As Karen just noted, in an interview with Katie Couric that aired just before the Superbowl, President Obama called for another bipartisan meeting on health care. After being pummeled by accusations of back-room deals and sharp partisanship, Obama said he would convene a half-day meeting where Republicans and Democrats would be able to discuss their ideas for reform and defend their positions. Obama promised keep the meeting open to television cameras, including presumably those from C-SPAN.
Obama is no doubt hoping for a sequel to the policy debate victory he notched recently during a televised meeting with the House GOP caucus.
But let’s not kid ourselves. While the public may easily – and understandably – get lost in the minutiae of health care policy, Obama is well aware of Republican ideas about how to change the health care system and he has rejected many of them already. Republicans know this and they have no plans to try to influence the existing legislation. Senate Minority Leader Mitch McConnell responded to Obama’s overture by calling for the current health reform legislation to be “put on the shelf,” aka, scrapped altogether. This is not going to happen.

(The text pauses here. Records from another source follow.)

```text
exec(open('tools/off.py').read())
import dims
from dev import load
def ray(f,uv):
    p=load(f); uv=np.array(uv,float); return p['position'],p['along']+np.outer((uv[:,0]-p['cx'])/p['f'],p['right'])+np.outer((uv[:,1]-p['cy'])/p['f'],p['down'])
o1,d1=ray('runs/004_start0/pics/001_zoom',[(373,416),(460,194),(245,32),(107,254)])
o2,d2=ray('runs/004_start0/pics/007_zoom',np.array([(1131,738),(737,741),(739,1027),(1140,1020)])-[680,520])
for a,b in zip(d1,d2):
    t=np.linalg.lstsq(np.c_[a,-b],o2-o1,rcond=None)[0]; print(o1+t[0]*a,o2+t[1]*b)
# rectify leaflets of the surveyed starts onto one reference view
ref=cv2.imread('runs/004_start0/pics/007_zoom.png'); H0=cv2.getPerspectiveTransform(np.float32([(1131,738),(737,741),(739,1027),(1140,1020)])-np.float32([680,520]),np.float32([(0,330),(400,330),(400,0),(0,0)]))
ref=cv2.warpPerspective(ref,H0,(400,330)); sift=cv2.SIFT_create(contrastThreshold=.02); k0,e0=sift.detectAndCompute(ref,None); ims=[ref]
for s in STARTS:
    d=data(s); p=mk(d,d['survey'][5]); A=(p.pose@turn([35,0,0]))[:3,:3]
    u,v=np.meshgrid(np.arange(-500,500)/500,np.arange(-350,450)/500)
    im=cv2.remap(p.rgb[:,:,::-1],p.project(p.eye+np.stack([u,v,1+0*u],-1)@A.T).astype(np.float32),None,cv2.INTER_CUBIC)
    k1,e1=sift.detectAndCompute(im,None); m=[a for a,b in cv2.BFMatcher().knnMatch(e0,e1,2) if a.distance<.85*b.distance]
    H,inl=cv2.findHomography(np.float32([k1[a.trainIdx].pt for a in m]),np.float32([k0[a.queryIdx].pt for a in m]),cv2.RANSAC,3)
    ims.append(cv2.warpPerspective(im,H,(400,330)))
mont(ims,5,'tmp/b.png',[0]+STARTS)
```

So what we’re left with is some potentially interesting political theater. Obama is betting that he will be able to persuasively debunk Republican ideas for health care reform. He’s also betting that if the American people understand what’s in Democratic proposals, many of those who oppose the legislation will decide to support it. This may seem risky and probably is – after all, it’s not as though Democrats haven’t already tried (and failed) to explain the dysfunctions in the U.S. health care system. But then again, Obama is right about the fact that there is wide misunderstanding about what’s in the House and Senate reform bills. The latest tracking poll from the Kaiser Family Foundation, for instance, showed that 60% believe Democratic health reform would increase the deficit in the next 10 years. The Congressional Budget Office says this is not true. The Kaiser poll also showed that 30% think those with employer based health insurance would have to change to different coverage. As I’ve pointed out, the Democratic legislation painstakingly preserves the employer-based health insurance system.
We are observing, it seems, Obama’s final health care push. This push is proof that the President doesn’t view Scott Brown’s victory as an insurmountable obstacle to Democratic reforms. The reality, though, remains to be seen and probably has a lot more to do with polls and whip counts than it does with policy arguments and television cameras.